Blockchain: Need of future for Financial Industry

Blockchain: Need of future for Financial Industry

Saurabha Sahu

Senior Consultant at Mindtree

Views 938

Blockchain: Need of future for Financial Industry

29.04.2016 08:00 am

In today’s global economy, the information shared across various entities and industries have to be 100% accurate secure and transparent. This requires a robust, secure data transmission through a defect free network.

Financial data is the backbone of any Organization. The financial Institutions are leveraging the secure and robust communication channel for data transmission. Banks are managing financial data on behalf of customer which involves secure data transmission across various related entities in the transaction process. Currently Banks are using SWIFT for this, which is the single method of data transmission. In SWIFT, Banks need to maintain the relationship with other banks for data transmission.

Today Speed is becoming a vital part of life, everyone needs everything to happen at a pace. Time is Money for everyone. Customers are willing to pay higher fees to accomplish the faster transaction processing. Banks are forced to process the transaction with utmost priority. Customer satisfaction is the ultimate goal of the Bank. To accomplish it, Banks are forced to make a workaround solution to provide a best effort value date and faster settlement of funds of the customers.

In order to meet the customer expectation and for efficient financial management, banks are looking forward to solution where:

  • Data can be transmitted within a secure network
  • Data should not be manipulated at any time during transaction  as well as after the transaction
  • Transaction Information should reach the correct beneficiary
  • Faster sharing of information across all related parties
  • Settlement of fund in a real time basis for each party

This has led banks to look forward towards a dynamic environment with a faster transaction accomplishment to meet the customer expectation and satisfaction.

In this article we will discuss around the faster and safer messaging transmission mechanism through Blockchain and subsequent article on settlement and ledger maintenance for any transaction.

What is Blockchain?

Blockchain is a robust mathematical algorithm which has the potential to provide unprecedented transaction security through cryptographic method. Individuals, Small, Medium and Large scale industries will be benefited by using this mechanism. Financial Institutions cannot be discounted from adopting any technological changes any longer.

Blockchain has a distributed database that maintains a continuously growing list of encrypted data without tampering or revision. The distributed model of Blockchain is completely aligned to the digital and mathematical transformation. It is a new model that could create a fundamentally unique way of financial transaction processing.

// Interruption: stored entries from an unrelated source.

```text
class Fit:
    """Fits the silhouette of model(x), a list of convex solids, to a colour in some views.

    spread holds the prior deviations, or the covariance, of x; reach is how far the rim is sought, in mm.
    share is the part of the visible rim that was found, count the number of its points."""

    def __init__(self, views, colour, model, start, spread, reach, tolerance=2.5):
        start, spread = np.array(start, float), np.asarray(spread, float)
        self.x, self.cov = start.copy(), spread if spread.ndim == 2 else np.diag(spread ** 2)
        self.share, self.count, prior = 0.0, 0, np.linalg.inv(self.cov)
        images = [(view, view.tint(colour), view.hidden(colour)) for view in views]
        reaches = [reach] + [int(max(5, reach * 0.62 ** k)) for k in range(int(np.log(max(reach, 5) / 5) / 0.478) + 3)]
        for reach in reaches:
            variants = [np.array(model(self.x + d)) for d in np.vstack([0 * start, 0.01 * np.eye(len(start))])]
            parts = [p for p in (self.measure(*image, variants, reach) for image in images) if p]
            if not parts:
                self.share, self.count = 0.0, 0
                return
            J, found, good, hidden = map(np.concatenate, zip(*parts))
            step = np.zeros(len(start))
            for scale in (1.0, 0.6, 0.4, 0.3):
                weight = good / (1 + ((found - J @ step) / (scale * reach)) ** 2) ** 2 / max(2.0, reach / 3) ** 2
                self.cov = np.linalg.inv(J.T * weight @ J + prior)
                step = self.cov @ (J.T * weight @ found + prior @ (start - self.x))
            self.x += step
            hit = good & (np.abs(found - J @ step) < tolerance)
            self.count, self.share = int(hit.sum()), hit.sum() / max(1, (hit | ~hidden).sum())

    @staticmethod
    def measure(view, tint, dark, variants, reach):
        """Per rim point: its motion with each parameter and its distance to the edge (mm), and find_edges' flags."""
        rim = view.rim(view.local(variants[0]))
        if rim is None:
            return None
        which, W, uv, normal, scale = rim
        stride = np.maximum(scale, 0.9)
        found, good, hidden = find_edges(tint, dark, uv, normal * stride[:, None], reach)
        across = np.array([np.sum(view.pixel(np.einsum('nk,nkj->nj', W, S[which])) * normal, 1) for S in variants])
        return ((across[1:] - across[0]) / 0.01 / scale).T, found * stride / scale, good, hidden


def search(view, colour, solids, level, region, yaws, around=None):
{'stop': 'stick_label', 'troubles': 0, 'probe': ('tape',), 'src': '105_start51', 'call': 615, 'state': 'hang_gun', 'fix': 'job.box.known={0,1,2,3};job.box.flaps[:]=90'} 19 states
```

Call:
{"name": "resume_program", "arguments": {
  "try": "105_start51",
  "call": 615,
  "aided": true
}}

A Blockchain consists of two kinds of records in the chain of transmission.

  • Transactions
  • Blocks

Transactions are the actual data to be stored in the Blockchain, and blocks record and confirm when and in what sequence transactions became journaled as a part of the Blockchain database.

How it Works?

The mathematical logic has the capability to find the free Node (Each Participant in the network are connected through Nodes) and pass the transaction around node to node on Best-effort basis to reach the destination.

Financial Institutions need to take care of the fundamentals to start with Blockchain:

  • Participant should have Unique Identity
  • Each Participant should be part of an integrated network
  • A Participant can be included as a Direct or Indirect Participant in the network

Looking at these fundamentals, it appears to be same as our current practice of financial message transmission.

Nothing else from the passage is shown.